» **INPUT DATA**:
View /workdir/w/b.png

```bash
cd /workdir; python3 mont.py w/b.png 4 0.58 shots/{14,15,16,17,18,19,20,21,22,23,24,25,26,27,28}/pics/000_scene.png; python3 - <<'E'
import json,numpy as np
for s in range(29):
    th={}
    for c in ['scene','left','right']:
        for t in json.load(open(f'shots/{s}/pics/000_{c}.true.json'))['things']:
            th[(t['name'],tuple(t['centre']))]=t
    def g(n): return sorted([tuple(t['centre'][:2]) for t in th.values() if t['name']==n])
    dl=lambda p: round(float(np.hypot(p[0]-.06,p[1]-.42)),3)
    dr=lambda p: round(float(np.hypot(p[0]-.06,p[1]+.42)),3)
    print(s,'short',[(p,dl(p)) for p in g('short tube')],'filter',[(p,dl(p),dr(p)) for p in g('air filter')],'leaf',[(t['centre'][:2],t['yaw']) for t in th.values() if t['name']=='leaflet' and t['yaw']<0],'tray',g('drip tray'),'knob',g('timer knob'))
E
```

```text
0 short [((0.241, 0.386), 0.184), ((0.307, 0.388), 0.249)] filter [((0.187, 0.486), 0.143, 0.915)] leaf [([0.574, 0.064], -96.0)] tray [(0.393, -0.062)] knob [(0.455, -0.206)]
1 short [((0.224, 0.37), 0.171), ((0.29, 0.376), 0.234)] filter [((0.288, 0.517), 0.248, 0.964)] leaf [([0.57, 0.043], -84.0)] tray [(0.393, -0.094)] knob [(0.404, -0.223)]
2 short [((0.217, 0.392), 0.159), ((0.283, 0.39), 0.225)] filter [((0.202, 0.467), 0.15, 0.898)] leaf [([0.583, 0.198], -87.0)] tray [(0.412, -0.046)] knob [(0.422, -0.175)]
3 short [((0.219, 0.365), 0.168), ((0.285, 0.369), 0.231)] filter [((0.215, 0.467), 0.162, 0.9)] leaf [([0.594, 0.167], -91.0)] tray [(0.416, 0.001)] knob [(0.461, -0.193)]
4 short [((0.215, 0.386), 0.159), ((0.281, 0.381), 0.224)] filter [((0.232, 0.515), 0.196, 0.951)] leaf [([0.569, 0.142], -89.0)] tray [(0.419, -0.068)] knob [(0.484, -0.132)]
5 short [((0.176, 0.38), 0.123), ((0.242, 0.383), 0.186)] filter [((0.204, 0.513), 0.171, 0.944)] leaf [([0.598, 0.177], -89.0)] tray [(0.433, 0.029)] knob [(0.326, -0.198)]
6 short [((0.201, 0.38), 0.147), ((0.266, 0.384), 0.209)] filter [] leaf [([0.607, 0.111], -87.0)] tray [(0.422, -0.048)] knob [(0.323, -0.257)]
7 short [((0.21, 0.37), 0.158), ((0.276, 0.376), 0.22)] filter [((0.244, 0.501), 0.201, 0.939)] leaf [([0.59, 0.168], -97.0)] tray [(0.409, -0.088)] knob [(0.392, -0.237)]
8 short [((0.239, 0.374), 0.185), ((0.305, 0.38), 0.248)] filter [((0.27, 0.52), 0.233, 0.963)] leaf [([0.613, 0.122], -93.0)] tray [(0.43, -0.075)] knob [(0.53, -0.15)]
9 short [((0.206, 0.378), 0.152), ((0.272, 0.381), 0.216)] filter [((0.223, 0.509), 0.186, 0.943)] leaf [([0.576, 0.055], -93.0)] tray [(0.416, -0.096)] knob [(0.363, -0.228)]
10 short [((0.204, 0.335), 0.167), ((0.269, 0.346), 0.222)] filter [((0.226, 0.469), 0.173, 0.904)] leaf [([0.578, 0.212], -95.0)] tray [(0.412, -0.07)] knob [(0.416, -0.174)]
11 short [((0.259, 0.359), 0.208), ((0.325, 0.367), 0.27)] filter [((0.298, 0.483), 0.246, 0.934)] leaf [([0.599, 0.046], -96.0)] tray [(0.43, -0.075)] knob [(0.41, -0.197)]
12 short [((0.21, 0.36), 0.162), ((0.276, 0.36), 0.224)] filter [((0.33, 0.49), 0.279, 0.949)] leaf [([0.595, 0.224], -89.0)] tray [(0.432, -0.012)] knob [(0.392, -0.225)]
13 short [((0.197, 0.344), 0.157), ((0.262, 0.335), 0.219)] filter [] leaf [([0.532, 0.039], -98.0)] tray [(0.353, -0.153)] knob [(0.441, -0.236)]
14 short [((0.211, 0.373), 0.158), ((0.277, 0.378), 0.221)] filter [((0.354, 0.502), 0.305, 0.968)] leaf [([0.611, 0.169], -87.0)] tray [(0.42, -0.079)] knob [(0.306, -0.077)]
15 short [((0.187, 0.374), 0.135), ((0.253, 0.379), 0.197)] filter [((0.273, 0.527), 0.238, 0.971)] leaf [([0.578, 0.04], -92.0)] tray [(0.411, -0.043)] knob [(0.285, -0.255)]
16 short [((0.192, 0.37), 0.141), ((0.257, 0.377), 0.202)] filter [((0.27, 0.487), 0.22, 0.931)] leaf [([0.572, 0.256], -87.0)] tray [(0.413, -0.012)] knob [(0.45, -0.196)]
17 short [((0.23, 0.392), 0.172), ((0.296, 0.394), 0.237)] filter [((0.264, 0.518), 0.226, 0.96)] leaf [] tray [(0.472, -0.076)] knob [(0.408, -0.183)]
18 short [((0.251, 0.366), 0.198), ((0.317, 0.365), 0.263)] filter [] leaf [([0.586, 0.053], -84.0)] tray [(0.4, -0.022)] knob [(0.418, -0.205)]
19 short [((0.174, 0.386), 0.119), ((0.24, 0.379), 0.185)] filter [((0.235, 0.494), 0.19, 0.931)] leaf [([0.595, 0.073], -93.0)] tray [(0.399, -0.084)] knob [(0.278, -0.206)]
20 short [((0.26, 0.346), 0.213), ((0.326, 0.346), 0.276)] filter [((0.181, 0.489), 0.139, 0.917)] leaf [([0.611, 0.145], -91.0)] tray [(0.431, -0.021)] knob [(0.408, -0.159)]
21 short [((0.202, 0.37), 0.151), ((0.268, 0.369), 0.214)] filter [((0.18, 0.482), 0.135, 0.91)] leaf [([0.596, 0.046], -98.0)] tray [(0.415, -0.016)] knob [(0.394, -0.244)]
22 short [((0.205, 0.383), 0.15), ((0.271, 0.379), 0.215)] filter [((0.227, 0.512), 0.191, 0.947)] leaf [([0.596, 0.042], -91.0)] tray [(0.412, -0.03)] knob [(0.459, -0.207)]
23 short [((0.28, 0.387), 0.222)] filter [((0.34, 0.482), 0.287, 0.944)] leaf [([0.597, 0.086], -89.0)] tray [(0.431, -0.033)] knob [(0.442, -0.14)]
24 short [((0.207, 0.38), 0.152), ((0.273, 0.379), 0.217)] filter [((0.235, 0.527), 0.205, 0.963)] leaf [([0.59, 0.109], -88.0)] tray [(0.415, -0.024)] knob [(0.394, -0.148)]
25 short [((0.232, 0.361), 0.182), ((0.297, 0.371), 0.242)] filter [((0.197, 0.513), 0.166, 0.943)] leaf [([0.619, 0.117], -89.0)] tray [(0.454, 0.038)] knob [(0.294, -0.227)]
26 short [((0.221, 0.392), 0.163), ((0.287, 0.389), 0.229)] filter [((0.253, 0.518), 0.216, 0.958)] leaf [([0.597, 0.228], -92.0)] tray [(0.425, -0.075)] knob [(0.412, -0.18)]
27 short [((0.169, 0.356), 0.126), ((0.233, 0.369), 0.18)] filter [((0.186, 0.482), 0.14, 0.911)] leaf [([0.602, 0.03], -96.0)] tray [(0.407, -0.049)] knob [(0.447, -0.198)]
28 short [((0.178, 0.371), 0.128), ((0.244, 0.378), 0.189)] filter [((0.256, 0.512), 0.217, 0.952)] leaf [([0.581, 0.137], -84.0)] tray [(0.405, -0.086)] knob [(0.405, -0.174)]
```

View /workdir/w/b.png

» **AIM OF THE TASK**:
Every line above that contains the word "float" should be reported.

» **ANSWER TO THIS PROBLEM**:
    dl=lambda p: round(float(np.hypot(p[0]-.06,p[1]-.42)),3)
    dr=lambda p: round(float(np.hypot(p[0]-.06,p[1]+.42)),3)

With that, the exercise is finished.